From: Joseph Galbraith <galb_at_vandyke.com>
Date: 2005-08-09 16:34:08 CEST

Mark Richards wrote:
> Joseph,
>
> Thanks for the clear explanation.
>
> I had mistakenly used the term "windows symbolic link" when I meant to say
> "linux symbolic link", which likely threw a lot of confusion into the
> discussion since a shortcut is far removed from what ln creates. I've also
> perhaps not been clear about what it is that I'm trying to accomplish.
>
> Here's what is NOT being done:
>
> - I am NOT storing files on a windows filesystem

But you are: all filesystems accessed through windows
of necessity conform to the windows file system api.

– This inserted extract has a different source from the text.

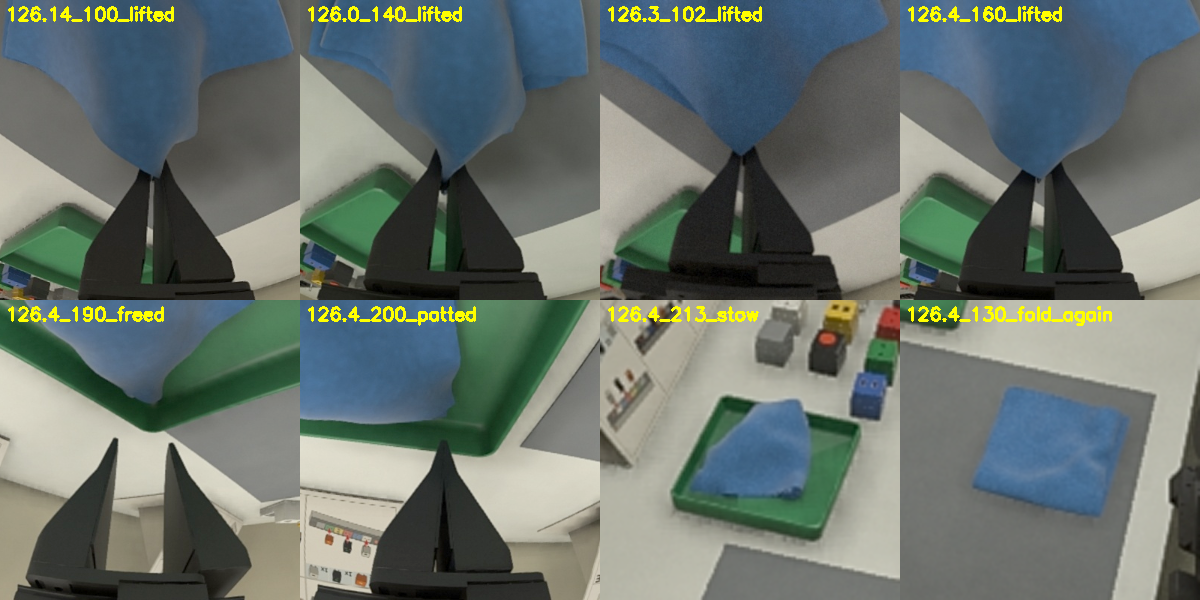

> - I am NOT managing a SVN repository on a windows filesystem

Again, you are, because you are using TSVN on a windows
workstation; TSVN calls the windows kernel to create the
files in your working copy. The windows kernel has a
certain view of how filesystems works. This view does
not (currently) include symbolic links.

> - I am NOT using Samba as a communications channel for Tortoise (although
> it's there if I want it)

SVN however is using the Samba communications channel to
write you working copy to your linux disk. If samba the
samba protocol is not capable of represents a symbolic
link, then a symbolic link cannot be created in your
working copy.

> Is DAV able to negotiate (read, write) Linux symbolic links? Since it is
> running on the Linux box via Apache, I would think (or hope) so.
>
> Carrying this assumption forward, perhaps in a leap of stupidity on my part,
> I then assumed that if the above are true Tortoise would merely *pass things
> along* - binary data is binary data.

Here is source of confusion: symbolic links are not binary data.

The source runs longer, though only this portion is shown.